Five for Friday: Wellness Religion, Disappearing Hymnals, Chicken Diapers

CHICAGO, IL (August 10, 2018) – Covenanters routinely share links to social media articles and videos that Covenant News Service believes may be of interest to others. Each Friday we post five of them. Following is a sample of those submissions—their inclusion does not represent an endorsement by the Covenant of any views expressed.

How Did Wellness Become Our New Religion?

Sara Wilson helped promote “lifestyle” brands but asks whether the focus on wellness reveals a sickness in our souls. She notes, for example, Gwyneth Paltrow’s controversial website, Goop, which features products that range from luxury skin-care products to a recipe for spirit truffles made with moon pantry spirit dust and “feeds harmony and extrasensory perception through pineal gland de-calcification and activation.”

From the article: “At some point in recent history, we decided to use ‘because it makes me feel good’ as a key metric by which we determine truth. Truth has become, in essence, anything that makes us feel good about ourselves. That shift created the perfect conditions for the wellness industrial complex to flourish. … Wellness has in many ways become our new religion, with practitioners, instructors, and coaches its priests, imams, and rabbis. The above photo is a screen shot from a video in which Paltrow shares her nighttime routine with Goop products that will set you back only $602.

The Booming Business of Luxury Chicken Diapers

This falls into the “What will they think of next” category. Perhaps you’ll start seeing them on Paltrow’s possible new site – Coop.

From the article: “Pampered Poultry pricepoint of $18 per diaper is fairly standard. Purely Poultry’s zebra, daisy, and pink camo designs go for around $17, while My Pet Chicken offers custom-made diapers for $30. FeatherWear retails their denim “FlockSuits” — premium diapers that are pitched as “Levi Strauss meets Calvin Klein” for nearly $38.”

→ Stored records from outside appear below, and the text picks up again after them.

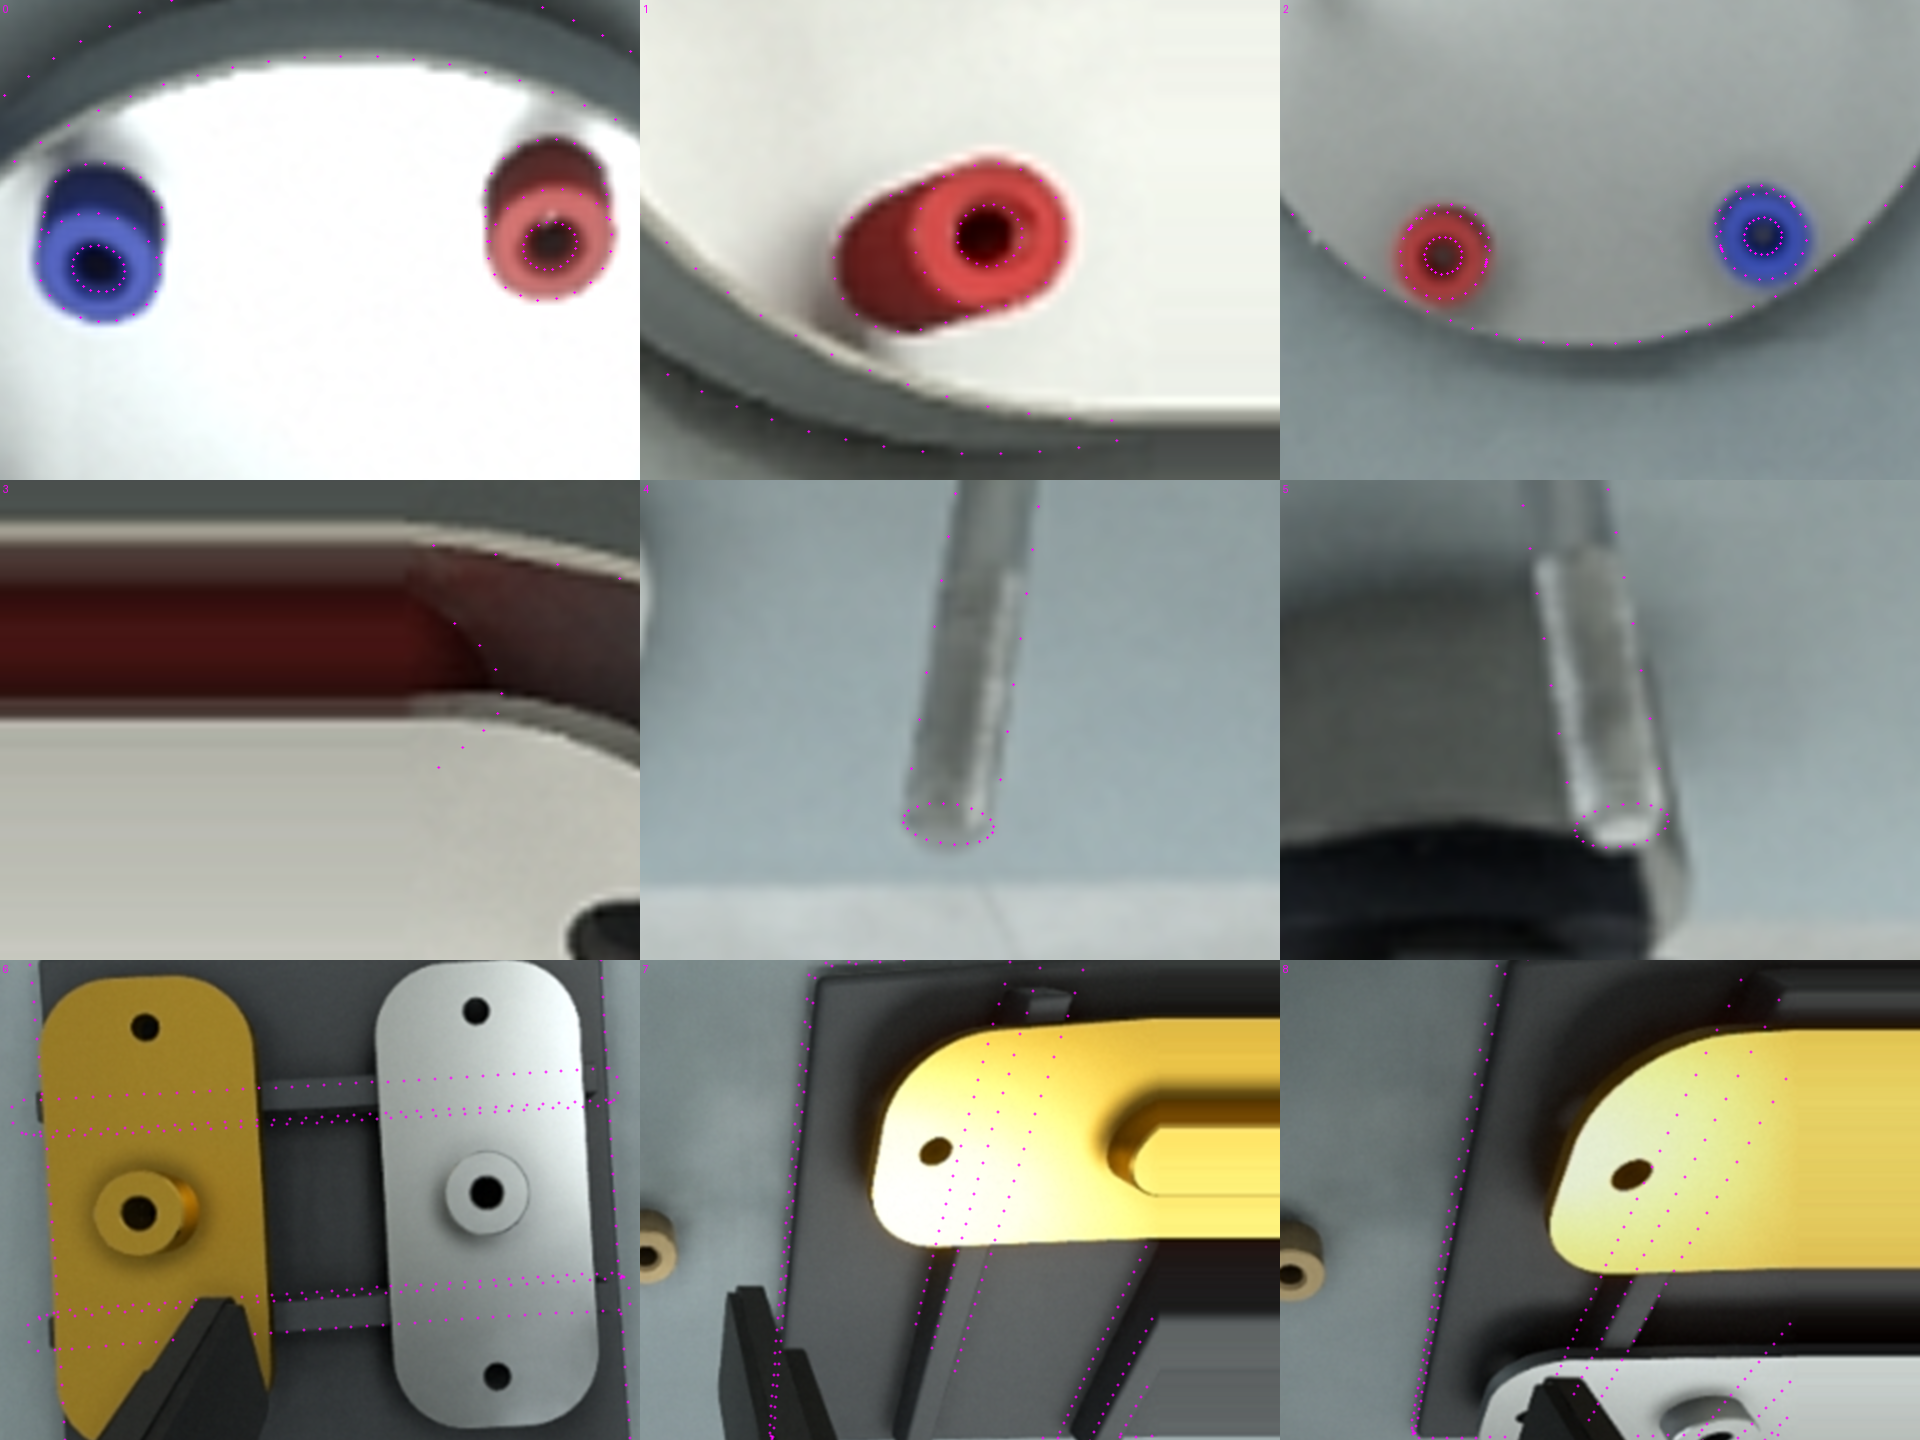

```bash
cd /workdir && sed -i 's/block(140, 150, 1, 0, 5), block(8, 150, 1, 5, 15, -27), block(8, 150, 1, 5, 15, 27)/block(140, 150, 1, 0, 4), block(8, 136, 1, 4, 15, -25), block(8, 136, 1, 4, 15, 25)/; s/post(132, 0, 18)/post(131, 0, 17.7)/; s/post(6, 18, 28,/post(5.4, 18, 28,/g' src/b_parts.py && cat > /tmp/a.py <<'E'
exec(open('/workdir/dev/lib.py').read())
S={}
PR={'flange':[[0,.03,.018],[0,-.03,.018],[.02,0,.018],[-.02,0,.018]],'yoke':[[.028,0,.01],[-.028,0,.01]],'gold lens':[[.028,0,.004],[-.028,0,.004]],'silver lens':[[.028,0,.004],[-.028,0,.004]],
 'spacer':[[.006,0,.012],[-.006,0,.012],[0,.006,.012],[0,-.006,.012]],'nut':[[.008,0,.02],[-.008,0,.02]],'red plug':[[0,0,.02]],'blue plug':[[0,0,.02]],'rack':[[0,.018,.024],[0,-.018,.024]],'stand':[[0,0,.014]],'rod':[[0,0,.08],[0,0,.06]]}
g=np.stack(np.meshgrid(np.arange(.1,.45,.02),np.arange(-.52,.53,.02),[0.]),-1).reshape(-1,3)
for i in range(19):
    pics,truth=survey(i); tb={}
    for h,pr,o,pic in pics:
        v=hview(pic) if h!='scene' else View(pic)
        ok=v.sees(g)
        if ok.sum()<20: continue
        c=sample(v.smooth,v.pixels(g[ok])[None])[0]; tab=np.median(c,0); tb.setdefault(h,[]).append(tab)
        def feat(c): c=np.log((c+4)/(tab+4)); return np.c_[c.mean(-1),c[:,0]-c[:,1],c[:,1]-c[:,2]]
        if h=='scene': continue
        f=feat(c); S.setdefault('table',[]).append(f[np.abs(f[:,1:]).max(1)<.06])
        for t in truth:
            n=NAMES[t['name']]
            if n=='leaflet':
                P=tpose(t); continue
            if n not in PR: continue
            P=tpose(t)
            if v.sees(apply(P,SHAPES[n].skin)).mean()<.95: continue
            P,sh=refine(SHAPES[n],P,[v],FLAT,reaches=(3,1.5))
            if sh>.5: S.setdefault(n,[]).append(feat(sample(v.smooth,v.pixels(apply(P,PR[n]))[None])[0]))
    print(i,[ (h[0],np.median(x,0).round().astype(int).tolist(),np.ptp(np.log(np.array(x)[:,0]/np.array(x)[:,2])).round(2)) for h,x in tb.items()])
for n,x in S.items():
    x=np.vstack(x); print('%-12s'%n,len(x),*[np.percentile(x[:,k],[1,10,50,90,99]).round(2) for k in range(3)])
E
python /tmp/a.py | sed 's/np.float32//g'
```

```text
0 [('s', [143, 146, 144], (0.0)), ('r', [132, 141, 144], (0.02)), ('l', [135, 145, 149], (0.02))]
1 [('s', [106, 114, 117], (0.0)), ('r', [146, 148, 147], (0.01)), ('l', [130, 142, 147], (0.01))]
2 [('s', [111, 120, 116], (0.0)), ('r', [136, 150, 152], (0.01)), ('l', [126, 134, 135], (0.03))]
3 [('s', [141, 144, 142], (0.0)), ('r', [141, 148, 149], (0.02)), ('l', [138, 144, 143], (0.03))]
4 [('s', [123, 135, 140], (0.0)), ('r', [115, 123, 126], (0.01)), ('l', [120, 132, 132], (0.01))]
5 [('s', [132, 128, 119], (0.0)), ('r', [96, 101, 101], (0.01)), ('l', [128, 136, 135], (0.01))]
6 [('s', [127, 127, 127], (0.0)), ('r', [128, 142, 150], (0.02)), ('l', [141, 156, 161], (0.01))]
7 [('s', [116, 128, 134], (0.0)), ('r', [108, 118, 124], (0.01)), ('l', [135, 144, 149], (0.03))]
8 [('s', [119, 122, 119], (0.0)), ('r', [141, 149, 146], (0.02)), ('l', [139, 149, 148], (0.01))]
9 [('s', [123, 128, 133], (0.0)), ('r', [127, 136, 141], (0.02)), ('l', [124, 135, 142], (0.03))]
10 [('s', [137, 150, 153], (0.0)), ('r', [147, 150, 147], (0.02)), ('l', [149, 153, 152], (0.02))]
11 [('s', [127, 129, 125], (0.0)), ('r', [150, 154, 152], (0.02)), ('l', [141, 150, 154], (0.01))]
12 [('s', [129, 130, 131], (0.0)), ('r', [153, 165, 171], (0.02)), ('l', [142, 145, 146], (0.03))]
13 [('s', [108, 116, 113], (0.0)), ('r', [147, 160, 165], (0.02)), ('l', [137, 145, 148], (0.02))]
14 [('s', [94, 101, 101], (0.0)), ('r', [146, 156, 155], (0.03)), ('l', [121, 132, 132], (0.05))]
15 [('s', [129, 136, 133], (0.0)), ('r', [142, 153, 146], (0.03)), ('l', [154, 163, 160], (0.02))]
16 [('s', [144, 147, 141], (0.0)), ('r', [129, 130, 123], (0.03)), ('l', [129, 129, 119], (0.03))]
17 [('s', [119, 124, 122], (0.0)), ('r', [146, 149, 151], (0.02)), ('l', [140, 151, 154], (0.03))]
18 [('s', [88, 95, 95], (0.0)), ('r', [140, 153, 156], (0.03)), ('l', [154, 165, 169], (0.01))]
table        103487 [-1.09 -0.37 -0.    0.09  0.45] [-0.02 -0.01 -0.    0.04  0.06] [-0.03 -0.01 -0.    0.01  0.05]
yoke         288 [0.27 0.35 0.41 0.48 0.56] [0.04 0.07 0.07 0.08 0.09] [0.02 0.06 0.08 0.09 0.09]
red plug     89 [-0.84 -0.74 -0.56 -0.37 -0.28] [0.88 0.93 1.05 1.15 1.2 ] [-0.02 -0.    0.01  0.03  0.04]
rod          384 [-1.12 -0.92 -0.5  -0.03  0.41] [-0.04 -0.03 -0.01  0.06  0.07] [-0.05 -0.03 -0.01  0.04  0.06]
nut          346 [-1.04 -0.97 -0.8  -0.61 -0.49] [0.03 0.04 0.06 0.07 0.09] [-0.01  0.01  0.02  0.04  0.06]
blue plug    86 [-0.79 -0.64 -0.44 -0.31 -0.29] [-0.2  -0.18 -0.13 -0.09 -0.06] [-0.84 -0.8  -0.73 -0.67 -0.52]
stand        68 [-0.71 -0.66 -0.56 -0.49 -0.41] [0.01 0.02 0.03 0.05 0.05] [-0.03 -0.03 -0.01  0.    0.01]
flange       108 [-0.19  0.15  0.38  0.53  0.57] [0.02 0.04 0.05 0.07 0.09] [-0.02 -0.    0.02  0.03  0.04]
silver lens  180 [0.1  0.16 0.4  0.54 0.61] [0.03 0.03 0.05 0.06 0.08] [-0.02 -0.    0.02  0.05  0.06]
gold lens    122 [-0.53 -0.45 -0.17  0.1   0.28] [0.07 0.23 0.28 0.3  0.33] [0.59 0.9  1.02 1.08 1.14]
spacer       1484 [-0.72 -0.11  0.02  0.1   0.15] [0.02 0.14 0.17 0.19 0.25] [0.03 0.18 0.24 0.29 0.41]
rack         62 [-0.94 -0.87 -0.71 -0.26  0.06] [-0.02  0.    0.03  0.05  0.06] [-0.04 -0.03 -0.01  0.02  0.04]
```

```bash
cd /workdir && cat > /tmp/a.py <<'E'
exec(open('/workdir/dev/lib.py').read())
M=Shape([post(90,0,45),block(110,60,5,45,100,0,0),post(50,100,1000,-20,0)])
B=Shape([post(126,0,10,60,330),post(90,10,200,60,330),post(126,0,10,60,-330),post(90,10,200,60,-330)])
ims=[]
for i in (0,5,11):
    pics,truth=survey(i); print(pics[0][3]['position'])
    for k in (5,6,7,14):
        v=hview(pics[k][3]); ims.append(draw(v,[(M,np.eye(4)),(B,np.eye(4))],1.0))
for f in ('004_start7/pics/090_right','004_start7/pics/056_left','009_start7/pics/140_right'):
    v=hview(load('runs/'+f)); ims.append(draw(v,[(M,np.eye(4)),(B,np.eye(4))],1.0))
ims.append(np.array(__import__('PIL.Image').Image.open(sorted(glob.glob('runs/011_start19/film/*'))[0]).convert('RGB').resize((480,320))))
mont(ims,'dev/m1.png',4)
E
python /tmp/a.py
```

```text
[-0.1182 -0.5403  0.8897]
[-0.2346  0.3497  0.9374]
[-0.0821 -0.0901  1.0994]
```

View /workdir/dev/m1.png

What We Lose When Hymnbooks Disappear

Theological differences among movements can readily been seen by looking at their hymnals. For example, the Nazarene hymnal has far more hymns that focus on the blood of Jesus while the Covenant hymnal has far more that focused on friendship with God. The mention of “readers” in the article is a good one. When we read hymns rather than sing them in church, many of us who had sung them for years commented, “I had never noticed that in there before.”

From the article: “Hymnbooks helped to bind the people of God together. Because “readers can be both individual and corporate,” writes Phillips, hymnbooks in worship nurtured the “achievement of corporate personhood.” For new religious groups or fringe groups (the ones Phillips examines are African Methodists, Reform Jews, and Latter-day Saints), hymnbooks were one of the first acts of creating a visible identity. For denominations, too, hymnbooks were used to wage war or create peace by what was included, what was excluded, and how the books were published and circulated.”

As Activists Rally, Hymns of Protest Rise Again

Hymns and songs have long been employed to express solidarity among protest movements or to declare unabashed support for nations. The political divide in the country can be heard newly adapted and written hymns.  “When Jesus Went to Egypt,” written to the tune of “O Sacred Head Now Wounded” protests immigration policy. “Make America Great Again,” written by the former music minister at First Baptist Dallas was played at a July 4 event in Washington’s Kennedy Center and included a speech by President Donald Trump. The author says it is written in the same vein as “God Bless America,” which is included in many  hymnals. Most of the article focuses on new songs of protest.

From the article: “Musicians and scholars who focus on sacred music have noticed how it’s increasingly in the air, from public parks to courthouse steps, as part of a soundtrack for today’s social movements. And they’re eager to understand what’s happening. In July, the Hymn Society’s annual meeting focused on ‘Sacred Song and the Public Square.’ In September, Columbia Theological Seminary in Decatur, Ga., plans to host a conference on ‘how worship embodies and shapes us for justice.’”

Denialism: what drives people to reject the truth

We all practice denial at some level but “denialism” is a much more profound and potentially catastrophic reality in our culture.

From the article: “Denialism has moved from the fringes to the centre of public discourse, helped in part by new technology. As information becomes freer to access online, as ‘research”’has been opened to anyone with a web browser, as previously marginal voices climb on to the online soapbox, so the opportunities for countering accepted truths multiply. No one can be entirely ostracised, marginalised and dismissed as a crank anymore. The sheer profusion of voices, the plurality of opinions, the cacophony of the controversy, are enough to make anyone doubt what they should believe.